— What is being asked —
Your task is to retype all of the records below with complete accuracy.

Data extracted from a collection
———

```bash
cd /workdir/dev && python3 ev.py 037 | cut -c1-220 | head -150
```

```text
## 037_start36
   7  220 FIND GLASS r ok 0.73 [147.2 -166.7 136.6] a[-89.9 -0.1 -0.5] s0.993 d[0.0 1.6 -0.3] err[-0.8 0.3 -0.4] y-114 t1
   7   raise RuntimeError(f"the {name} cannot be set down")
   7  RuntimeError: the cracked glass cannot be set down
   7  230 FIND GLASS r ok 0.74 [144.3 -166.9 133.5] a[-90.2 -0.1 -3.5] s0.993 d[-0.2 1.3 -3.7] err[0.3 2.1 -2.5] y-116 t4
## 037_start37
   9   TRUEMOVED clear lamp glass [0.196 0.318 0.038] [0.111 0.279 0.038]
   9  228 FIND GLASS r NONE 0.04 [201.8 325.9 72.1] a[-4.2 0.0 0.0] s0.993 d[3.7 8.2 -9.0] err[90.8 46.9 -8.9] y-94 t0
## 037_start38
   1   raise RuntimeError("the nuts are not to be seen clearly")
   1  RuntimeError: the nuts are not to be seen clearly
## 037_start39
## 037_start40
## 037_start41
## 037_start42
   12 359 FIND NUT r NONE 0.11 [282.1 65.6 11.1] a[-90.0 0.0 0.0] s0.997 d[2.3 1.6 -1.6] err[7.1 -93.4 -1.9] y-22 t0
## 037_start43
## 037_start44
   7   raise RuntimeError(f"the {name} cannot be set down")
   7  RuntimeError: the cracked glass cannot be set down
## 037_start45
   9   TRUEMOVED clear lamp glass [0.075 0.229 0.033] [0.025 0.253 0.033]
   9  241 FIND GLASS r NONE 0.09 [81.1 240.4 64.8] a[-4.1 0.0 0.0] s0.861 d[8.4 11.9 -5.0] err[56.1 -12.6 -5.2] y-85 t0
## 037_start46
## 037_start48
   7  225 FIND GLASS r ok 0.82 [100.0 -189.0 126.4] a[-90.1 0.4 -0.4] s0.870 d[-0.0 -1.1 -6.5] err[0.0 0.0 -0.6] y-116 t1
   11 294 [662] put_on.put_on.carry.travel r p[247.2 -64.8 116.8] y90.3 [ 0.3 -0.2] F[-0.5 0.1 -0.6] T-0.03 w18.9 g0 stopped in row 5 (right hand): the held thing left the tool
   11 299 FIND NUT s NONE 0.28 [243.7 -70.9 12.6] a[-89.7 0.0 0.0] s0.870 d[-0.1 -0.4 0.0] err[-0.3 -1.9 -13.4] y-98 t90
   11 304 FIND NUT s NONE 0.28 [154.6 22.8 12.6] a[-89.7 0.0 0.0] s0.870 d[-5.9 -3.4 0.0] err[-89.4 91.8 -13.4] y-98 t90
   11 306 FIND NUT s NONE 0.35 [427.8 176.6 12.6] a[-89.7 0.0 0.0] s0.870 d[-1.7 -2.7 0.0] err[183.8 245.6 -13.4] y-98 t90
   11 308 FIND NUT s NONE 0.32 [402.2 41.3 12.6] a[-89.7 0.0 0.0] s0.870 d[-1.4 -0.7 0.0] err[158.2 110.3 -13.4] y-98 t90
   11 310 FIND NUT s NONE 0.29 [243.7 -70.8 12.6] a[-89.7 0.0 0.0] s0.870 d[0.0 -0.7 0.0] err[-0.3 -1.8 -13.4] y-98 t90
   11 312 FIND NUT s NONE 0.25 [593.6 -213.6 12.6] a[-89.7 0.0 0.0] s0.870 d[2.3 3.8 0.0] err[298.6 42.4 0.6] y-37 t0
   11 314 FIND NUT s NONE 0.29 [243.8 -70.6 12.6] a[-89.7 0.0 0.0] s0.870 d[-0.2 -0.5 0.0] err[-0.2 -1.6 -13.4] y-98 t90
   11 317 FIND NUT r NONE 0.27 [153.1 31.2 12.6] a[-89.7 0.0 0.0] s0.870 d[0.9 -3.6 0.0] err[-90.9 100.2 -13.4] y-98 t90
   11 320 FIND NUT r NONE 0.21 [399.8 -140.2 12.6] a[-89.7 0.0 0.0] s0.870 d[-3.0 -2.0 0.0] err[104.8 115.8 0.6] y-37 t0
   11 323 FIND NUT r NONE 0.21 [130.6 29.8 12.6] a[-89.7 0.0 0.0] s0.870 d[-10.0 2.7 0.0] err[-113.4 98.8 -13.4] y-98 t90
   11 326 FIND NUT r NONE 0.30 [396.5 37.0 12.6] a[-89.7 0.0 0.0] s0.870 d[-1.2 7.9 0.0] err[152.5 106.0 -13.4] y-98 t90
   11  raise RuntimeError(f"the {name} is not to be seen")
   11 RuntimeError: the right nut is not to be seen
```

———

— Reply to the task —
```bash
cd /workdir/dev && python3 ev.py 037 | cut -c1-220 | head -150
```

```text
## 037_start36
   7  220 FIND GLASS r ok 0.73 [147.2 -166.7 136.6] a[-89.9 -0.1 -0.5] s0.993 d[0.0 1.6 -0.3] err[-0.8 0.3 -0.4] y-114 t1
   7   raise RuntimeError(f"the {name} cannot be set down")
   7  RuntimeError: the cracked glass cannot be set down
   7  230 FIND GLASS r ok 0.74 [144.3 -166.9 133.5] a[-90.2 -0.1 -3.5] s0.993 d[-0.2 1.3 -3.7] err[0.3 2.1 -2.5] y-116 t4
## 037_start37
   9   TRUEMOVED clear lamp glass [0.196 0.318 0.038] [0.111 0.279 0.038]
   9  228 FIND GLASS r NONE 0.04 [201.8 325.9 72.1] a[-4.2 0.0 0.0] s0.993 d[3.7 8.2 -9.0] err[90.8 46.9 -8.9] y-94 t0
## 037_start38
   1   raise RuntimeError("the nuts are not to be seen clearly")
   1  RuntimeError: the nuts are not to be seen clearly
## 037_start39
## 037_start40
## 037_start41
## 037_start42
   12 359 FIND NUT r NONE 0.11 [282.1 65.6 11.1] a[-90.0 0.0 0.0] s0.997 d[2.3 1.6 -1.6] err[7.1 -93.4 -1.9] y-22 t0
## 037_start43
## 037_start44
   7   raise RuntimeError(f"the {name} cannot be set down")
   7  RuntimeError: the cracked glass cannot be set down
## 037_start45
   9   TRUEMOVED clear lamp glass [0.075 0.229 0.033] [0.025 0.253 0.033]
   9  241 FIND GLASS r NONE 0.09 [81.1 240.4 64.8] a[-4.1 0.0 0.0] s0.861 d[8.4 11.9 -5.0] err[56.1 -12.6 -5.2] y-85 t0
## 037_start46
## 037_start48
   7  225 FIND GLASS r ok 0.82 [100.0 -189.0 126.4] a[-90.1 0.4 -0.4] s0.870 d[-0.0 -1.1 -6.5] err[0.0 0.0 -0.6] y-116 t1
   11 294 [662] put_on.put_on.carry.travel r p[247.2 -64.8 116.8] y90.3 [ 0.3 -0.2] F[-0.5 0.1 -0.6] T-0.03 w18.9 g0 stopped in row 5 (right hand): the held thing left the tool
   11 299 FIND NUT s NONE 0.28 [243.7 -70.9 12.6] a[-89.7 0.0 0.0] s0.870 d[-0.1 -0.4 0.0] err[-0.3 -1.9 -13.4] y-98 t90
   11 304 FIND NUT s NONE 0.28 [154.6 22.8 12.6] a[-89.7 0.0 0.0] s0.870 d[-5.9 -3.4 0.0] err[-89.4 91.8 -13.4] y-98 t90
   11 306 FIND NUT s NONE 0.35 [427.8 176.6 12.6] a[-89.7 0.0 0.0] s0.870 d[-1.7 -2.7 0.0] err[183.8 245.6 -13.4] y-98 t90
   11 308 FIND NUT s NONE 0.32 [402.2 41.3 12.6] a[-89.7 0.0 0.0] s0.870 d[-1.4 -0.7 0.0] err[158.2 110.3 -13.4] y-98 t90
   11 310 FIND NUT s NONE 0.29 [243.7 -70.8 12.6] a[-89.7 0.0 0.0] s0.870 d[0.0 -0.7 0.0] err[-0.3 -1.8 -13.4] y-98 t90
   11 312 FIND NUT s NONE 0.25 [593.6 -213.6 12.6] a[-89.7 0.0 0.0] s0.870 d[2.3 3.8 0.0] err[298.6 42.4 0.6] y-37 t0
   11 314 FIND NUT s NONE 0.29 [243.8 -70.6 12.6] a[-89.7 0.0 0.0] s0.870 d[-0.2 -0.5 0.0] err[-0.2 -1.6 -13.4] y-98 t90
   11 317 FIND NUT r NONE 0.27 [153.1 31.2 12.6] a[-89.7 0.0 0.0] s0.870 d[0.9 -3.6 0.0] err[-90.9 100.2 -13.4] y-98 t90
   11 320 FIND NUT r NONE 0.21 [399.8 -140.2 12.6] a[-89.7 0.0 0.0] s0.870 d[-3.0 -2.0 0.0] err[104.8 115.8 0.6] y-37 t0
   11 323 FIND NUT r NONE 0.21 [130.6 29.8 12.6] a[-89.7 0.0 0.0] s0.870 d[-10.0 2.7 0.0] err[-113.4 98.8 -13.4] y-98 t90
   11 326 FIND NUT r NONE 0.30 [396.5 37.0 12.6] a[-89.7 0.0 0.0] s0.870 d[-1.2 7.9 0.0] err[152.5 106.0 -13.4] y-98 t90
   11  raise RuntimeError(f"the {name} is not to be seen")
   11 RuntimeError: the right nut is not to be seen
```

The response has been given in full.